It should be clear that it is not the mere availability of credit – due to the influx of gold – which induces new investments and creates conditions of prosperity, but the expected profitability of investments as indicated by the existing profitability of capital. And it is not the contraction of credit – due to an outflow of gold – which issues into capital stagnation, but a lack of profitability of the existing capital, which destroys incentives for new investments and therewith the demand for credits.
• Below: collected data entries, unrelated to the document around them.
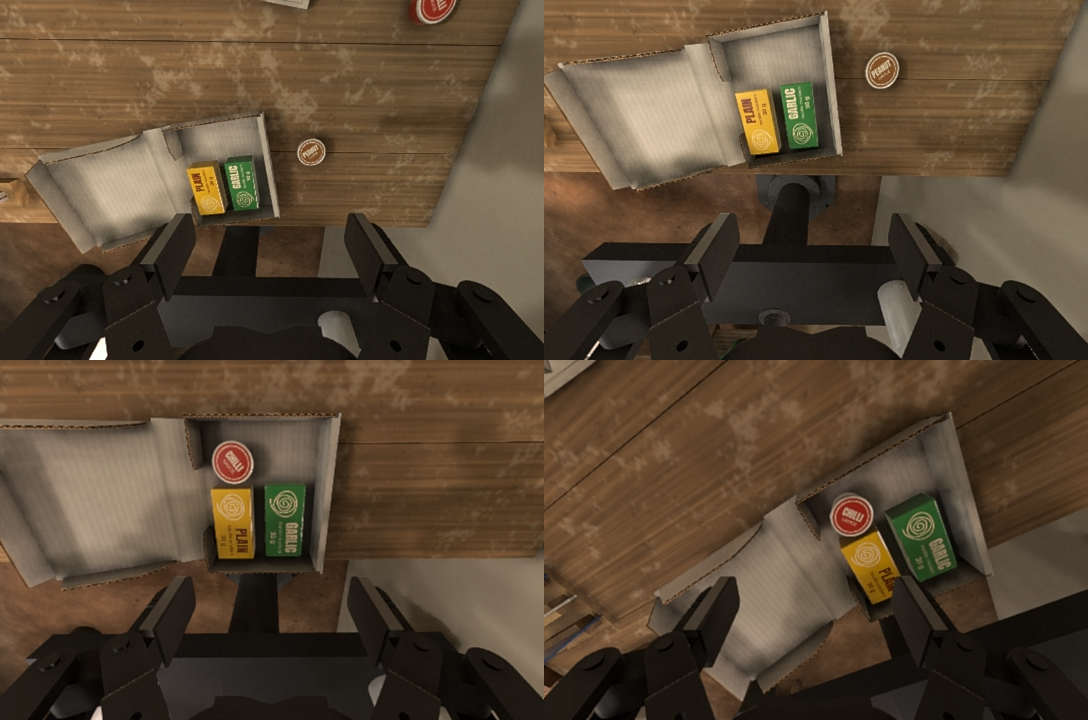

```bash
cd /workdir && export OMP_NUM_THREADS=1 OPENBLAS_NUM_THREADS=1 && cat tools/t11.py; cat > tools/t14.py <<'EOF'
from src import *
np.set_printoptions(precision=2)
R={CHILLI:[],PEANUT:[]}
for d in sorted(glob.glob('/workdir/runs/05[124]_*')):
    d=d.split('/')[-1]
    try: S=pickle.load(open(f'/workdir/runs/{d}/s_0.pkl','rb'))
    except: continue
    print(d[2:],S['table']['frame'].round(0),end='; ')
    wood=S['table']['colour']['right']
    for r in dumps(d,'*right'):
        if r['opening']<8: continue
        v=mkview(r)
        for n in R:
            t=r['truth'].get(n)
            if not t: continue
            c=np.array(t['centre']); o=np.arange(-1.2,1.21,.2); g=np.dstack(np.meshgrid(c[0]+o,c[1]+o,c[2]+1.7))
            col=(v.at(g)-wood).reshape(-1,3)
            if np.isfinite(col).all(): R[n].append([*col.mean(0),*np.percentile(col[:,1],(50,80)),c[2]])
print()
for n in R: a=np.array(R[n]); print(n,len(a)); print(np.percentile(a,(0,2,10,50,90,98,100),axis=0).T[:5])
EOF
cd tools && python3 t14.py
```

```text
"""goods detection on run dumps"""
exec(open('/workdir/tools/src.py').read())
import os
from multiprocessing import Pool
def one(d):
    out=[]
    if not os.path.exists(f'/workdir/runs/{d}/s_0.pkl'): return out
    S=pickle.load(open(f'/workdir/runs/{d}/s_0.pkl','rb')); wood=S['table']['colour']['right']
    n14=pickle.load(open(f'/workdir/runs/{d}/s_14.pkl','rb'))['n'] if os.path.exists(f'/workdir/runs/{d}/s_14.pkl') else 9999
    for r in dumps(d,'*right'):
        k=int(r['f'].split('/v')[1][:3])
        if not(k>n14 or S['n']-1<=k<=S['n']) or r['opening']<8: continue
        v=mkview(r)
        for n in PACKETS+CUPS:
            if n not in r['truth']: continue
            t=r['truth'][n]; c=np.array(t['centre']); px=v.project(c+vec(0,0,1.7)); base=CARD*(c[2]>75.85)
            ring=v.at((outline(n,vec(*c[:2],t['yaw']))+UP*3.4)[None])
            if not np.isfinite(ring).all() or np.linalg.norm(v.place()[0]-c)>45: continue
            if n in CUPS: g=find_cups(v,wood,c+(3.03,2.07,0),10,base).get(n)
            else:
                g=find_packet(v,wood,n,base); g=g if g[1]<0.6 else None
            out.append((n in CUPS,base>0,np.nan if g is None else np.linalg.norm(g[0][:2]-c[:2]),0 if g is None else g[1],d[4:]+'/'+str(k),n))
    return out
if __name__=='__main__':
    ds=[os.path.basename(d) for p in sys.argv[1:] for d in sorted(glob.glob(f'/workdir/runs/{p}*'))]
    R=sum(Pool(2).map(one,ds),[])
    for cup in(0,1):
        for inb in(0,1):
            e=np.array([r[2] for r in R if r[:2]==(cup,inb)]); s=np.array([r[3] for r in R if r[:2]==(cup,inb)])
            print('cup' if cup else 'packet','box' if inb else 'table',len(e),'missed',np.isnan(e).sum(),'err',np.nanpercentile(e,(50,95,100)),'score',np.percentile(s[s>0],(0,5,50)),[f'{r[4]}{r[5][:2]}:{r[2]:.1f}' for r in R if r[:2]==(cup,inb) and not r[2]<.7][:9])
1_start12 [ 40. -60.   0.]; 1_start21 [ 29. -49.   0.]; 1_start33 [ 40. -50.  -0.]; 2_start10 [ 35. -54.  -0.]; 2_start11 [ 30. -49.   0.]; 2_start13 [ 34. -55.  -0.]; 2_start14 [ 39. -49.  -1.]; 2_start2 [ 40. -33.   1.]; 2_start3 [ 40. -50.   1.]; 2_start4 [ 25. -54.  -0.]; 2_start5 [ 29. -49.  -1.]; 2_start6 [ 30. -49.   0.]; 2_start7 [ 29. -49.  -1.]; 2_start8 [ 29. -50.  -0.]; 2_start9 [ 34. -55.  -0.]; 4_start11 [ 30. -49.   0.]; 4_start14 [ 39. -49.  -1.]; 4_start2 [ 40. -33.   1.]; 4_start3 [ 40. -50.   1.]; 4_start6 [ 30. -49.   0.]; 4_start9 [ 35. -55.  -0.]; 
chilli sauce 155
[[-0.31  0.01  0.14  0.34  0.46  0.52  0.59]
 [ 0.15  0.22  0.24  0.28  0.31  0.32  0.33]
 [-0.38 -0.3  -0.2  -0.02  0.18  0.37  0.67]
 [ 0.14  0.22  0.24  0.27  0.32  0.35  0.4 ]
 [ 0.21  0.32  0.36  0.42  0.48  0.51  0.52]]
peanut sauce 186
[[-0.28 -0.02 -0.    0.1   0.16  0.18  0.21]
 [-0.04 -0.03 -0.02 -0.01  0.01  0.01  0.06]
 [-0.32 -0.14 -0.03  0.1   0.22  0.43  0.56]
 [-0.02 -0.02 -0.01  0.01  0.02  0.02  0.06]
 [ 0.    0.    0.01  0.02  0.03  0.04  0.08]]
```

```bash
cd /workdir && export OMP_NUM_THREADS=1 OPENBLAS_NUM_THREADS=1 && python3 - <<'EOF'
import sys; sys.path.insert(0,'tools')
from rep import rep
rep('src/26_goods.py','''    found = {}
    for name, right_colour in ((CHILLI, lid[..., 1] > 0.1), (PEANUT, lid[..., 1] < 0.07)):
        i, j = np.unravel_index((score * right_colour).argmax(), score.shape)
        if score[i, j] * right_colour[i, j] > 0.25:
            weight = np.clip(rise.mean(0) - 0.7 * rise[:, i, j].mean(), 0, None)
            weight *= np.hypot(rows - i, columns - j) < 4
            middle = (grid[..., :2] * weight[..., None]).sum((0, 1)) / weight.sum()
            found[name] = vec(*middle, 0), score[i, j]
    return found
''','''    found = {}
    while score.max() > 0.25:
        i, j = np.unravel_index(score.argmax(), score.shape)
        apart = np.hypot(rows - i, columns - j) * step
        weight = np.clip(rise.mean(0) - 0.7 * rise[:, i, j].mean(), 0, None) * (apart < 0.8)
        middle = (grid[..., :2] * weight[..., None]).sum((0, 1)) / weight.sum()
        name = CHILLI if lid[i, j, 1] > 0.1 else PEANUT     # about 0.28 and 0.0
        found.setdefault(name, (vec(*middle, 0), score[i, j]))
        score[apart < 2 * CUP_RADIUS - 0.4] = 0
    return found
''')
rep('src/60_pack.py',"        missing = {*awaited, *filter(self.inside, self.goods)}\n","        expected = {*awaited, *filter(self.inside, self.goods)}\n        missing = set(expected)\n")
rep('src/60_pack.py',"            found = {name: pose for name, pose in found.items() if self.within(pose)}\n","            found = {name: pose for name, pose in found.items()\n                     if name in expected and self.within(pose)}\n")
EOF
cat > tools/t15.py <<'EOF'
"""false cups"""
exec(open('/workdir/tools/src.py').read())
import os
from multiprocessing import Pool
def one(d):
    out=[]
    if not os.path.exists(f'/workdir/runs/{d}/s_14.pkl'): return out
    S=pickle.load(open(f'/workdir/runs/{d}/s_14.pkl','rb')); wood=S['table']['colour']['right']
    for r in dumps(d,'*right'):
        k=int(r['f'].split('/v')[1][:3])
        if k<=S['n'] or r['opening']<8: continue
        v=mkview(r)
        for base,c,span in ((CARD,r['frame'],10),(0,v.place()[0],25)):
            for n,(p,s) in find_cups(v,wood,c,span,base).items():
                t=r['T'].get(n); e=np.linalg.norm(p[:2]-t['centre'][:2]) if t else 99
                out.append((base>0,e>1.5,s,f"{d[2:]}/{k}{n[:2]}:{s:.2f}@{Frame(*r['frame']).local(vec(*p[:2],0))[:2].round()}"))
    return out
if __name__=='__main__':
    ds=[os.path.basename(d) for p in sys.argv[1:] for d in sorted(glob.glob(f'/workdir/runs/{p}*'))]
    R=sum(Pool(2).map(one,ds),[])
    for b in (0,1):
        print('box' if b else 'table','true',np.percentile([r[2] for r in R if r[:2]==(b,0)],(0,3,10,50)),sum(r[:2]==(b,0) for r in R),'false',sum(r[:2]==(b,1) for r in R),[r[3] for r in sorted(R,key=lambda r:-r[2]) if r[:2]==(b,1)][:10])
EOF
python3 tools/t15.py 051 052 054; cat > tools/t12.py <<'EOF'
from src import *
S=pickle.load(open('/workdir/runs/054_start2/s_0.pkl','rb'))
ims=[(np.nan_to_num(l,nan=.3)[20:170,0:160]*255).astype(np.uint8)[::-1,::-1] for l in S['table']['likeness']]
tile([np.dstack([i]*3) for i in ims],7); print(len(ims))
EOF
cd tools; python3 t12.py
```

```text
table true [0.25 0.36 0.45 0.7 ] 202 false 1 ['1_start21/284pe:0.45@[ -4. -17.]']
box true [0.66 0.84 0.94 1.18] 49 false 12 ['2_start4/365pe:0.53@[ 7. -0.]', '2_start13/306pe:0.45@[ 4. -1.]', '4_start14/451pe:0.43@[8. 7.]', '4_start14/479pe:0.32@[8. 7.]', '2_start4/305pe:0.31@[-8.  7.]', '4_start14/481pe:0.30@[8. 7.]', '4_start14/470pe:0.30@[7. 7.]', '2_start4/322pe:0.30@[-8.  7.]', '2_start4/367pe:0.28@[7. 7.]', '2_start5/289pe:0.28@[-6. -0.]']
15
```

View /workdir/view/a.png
An increasing capitalization of production increases the productivity of labor and therewith the competitive ability of an enlarged capital. Where credit expansion leads to capital investments, it also leads to a cheapening of production relative to the production of countries with a lower rate of capital formation. By being able to sell at lower prices, the more-productive countries invade the markets of the less-productive nations. It is therefore not true that credit expansion must always lead to inflationary prices. With a sufficient increase of productivity the supply can match and exceed the demand and can thus not only prevent a rise in prices but even lower them. Instead of losing gold because of adverse trade positions, rapidly expanding economies may increase their gold reserves and thus their money supply in accordance with their credit policies. With a declining profitability of capital, both investments and credit transactions decline. This does not necessarily bring about an increase in sales through foreign commerce, for even the low prices of nations with a contracting economy may still be matched by the prices of nations enjoying a higher productivity in expanding economies. There will then be no influx of money from abroad to stimulate the economic activity of the relatively stagnating nations.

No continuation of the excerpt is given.